One wonders if drone pilot Col. D. Scott Brenton listens to Louis Armstrong in the suburban Air National Guard Base in Syracuse from which he murders people 7,000 miles away.

“I see mothers with children, I see fathers with children, I see fathers with mothers, I see kids playing soccer,” Brenton tells the New York Times. Drone operators see their intended targets “wake up in the morning, do their work, go to sleep at night,” explains Dave, another high-tech murderer who killed from an office cockpit at Nevada’s Creech Air Force Base and who now trains new recruits to the cyber-killer corps at New Mexico’s Holloman Air Force Base.

When instructed to kill someone he has stalked from the air for a prolonged period, “I feel no emotional attachment to the enemy,” Brenton insists.

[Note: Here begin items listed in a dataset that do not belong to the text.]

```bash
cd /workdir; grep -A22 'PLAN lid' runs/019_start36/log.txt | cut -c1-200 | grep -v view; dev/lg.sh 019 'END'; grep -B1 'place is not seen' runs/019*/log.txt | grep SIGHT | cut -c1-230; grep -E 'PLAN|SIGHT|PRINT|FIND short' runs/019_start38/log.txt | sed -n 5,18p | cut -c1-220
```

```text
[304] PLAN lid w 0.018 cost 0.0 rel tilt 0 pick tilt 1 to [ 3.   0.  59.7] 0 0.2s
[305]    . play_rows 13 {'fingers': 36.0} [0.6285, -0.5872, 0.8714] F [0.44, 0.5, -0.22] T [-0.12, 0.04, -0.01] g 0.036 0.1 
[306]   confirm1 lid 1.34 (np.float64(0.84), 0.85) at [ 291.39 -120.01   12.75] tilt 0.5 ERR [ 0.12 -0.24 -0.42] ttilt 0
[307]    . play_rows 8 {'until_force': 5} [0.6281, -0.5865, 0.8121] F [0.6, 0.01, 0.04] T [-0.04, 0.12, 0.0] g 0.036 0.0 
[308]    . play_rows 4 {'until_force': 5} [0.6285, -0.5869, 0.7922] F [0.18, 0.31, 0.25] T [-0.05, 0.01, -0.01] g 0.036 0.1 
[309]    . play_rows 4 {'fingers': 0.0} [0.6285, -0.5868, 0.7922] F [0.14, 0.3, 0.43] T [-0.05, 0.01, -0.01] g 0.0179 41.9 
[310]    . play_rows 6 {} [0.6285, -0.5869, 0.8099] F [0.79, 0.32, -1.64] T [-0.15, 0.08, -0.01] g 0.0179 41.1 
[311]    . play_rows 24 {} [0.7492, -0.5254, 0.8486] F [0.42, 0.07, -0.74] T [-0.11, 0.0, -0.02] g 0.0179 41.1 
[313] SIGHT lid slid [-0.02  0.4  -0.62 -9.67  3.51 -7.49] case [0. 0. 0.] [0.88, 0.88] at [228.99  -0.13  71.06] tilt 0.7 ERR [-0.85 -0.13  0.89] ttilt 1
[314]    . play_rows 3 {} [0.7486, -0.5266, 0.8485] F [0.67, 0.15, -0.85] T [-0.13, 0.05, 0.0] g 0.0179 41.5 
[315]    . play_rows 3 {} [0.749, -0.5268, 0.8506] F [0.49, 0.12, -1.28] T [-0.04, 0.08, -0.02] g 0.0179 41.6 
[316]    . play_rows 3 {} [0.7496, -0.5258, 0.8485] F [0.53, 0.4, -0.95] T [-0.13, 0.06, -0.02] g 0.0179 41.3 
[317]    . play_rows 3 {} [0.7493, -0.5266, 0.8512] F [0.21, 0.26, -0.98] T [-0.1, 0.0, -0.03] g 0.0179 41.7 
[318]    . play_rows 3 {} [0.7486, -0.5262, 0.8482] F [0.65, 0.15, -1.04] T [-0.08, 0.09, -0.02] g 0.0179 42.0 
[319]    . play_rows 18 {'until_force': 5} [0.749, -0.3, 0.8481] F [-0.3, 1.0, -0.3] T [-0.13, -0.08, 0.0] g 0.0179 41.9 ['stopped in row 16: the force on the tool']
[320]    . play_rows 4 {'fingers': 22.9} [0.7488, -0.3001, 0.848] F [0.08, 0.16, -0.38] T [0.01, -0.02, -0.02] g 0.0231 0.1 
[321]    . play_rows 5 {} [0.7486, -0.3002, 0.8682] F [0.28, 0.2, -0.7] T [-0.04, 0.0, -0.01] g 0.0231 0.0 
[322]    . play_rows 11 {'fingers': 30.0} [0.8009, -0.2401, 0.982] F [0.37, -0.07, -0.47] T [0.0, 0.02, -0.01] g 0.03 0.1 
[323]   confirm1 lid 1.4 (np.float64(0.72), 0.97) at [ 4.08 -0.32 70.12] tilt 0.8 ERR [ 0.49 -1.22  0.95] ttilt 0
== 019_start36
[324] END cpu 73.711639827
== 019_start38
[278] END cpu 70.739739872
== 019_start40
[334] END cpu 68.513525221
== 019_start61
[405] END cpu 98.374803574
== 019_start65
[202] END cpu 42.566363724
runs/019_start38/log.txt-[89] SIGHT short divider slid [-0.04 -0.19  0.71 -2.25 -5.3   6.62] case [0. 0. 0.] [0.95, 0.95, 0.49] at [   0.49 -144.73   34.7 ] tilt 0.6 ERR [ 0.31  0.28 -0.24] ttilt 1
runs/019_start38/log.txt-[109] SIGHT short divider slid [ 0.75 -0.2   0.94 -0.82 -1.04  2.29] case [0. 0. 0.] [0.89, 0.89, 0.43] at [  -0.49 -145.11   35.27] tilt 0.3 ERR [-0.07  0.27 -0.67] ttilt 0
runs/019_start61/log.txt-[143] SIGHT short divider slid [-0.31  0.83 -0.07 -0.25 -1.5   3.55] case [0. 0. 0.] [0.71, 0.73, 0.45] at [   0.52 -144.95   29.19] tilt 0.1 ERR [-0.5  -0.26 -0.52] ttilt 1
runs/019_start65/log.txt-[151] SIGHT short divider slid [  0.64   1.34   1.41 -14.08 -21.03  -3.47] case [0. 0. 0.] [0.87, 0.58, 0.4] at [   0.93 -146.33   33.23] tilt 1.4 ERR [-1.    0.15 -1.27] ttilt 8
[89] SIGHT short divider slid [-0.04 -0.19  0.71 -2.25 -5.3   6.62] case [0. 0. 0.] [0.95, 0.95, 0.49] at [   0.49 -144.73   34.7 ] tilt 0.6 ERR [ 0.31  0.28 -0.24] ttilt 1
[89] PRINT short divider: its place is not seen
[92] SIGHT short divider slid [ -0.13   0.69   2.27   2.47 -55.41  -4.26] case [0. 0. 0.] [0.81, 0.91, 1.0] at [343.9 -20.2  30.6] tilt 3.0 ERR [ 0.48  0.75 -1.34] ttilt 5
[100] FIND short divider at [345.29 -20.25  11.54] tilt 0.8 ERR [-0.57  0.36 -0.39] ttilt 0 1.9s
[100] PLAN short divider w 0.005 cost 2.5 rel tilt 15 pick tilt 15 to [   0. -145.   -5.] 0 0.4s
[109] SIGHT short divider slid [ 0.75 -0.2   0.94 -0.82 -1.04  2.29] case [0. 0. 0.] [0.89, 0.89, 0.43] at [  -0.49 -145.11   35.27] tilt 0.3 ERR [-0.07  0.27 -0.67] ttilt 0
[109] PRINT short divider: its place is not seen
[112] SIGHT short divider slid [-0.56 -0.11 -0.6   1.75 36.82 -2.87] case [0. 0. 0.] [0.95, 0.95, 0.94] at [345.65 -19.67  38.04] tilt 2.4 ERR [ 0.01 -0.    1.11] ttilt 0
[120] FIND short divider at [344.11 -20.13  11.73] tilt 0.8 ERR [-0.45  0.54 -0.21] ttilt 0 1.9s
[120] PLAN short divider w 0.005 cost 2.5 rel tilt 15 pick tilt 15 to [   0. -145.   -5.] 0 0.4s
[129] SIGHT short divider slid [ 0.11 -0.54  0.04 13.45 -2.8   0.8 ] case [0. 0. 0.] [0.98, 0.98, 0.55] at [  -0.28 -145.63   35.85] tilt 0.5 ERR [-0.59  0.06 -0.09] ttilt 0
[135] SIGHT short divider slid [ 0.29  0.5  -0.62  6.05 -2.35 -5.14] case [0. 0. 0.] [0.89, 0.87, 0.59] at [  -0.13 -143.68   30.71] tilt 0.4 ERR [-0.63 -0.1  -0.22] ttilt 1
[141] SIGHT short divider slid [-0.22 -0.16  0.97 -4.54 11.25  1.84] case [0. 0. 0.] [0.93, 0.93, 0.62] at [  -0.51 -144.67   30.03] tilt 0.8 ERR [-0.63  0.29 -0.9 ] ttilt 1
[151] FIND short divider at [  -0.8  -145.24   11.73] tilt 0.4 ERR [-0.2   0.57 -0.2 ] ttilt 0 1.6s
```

I have a duty, and I execute my duty.” When the deed is done, he points out, nobody “in my immediate environment is aware of anything that has occurred.”

“There was a good reason for killing the people that I did, and I go through it in my head over and over and over,” insists another drone operator named Will, who — like Dave — served a deskbound “combat” tour at Creech and now trains others to do likewise at Holloman Air Base.

Like the soldier Bates in Henry V, it’s sufficient for Will — and others of his ilk — to render obedience to their Leader, confident that “if his cause be wrong, our obedience to the king wipes the crime of it out of us.” The more concise and notorious formula, of course, is: We are only obeying orders. Besides, drone operators (who insist on being called “combat pilots”) are carrying out an indispensable function by picking off Afghan “militants” — or at least those “suspected” of such tendencies — who unreasonably resent the presence of foreign military personnel in their country.

The New York Times profile is part of a campaign by the state-aligned media to “humanize” the state functionaries who murder by remote control — and to normalize this mode of mass murder as drones become part of the domestic apparatus of surveillance, regimentation, and repression. Readers are invited to share the anguish of these conflicted people, who for reasons of duty have to do terrible but necessary things.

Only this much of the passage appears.